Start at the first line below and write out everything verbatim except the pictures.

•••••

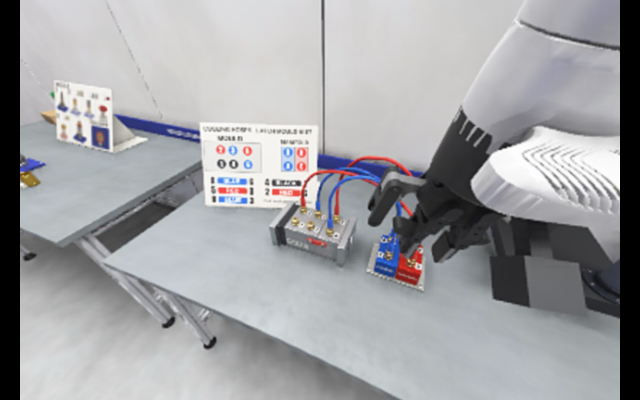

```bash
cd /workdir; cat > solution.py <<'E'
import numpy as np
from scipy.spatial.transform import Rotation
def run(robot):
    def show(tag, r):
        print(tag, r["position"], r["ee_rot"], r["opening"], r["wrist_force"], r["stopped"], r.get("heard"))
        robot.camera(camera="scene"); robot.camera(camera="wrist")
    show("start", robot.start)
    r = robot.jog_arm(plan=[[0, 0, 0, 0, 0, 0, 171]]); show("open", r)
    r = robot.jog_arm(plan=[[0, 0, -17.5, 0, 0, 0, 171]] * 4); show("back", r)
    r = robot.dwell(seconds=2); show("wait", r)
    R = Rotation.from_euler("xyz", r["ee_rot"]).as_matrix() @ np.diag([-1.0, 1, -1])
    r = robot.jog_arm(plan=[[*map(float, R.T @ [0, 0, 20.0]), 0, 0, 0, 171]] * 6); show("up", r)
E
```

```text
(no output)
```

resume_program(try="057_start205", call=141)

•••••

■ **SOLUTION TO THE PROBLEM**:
```bash
cd /workdir; cat > solution.py <<'E'
import numpy as np
from scipy.spatial.transform import Rotation
def run(robot):
    def show(tag, r):
        print(tag, r["position"], r["ee_rot"], r["opening"], r["wrist_force"], r["stopped"], r.get("heard"))
        robot.camera(camera="scene"); robot.camera(camera="wrist")
    show("start", robot.start)
    r = robot.jog_arm(plan=[[0, 0, 0, 0, 0, 0, 171]]); show("open", r)
    r = robot.jog_arm(plan=[[0, 0, -17.5, 0, 0, 0, 171]] * 4); show("back", r)
    r = robot.dwell(seconds=2); show("wait", r)
    R = Rotation.from_euler("xyz", r["ee_rot"]).as_matrix() @ np.diag([-1.0, 1, -1])
    r = robot.jog_arm(plan=[[*map(float, R.T @ [0, 0, 20.0]), 0, 0, 0, 171]] * 6); show("up", r)
E
```

```text
(no output)
```

resume_program(try="057_start205", call=141)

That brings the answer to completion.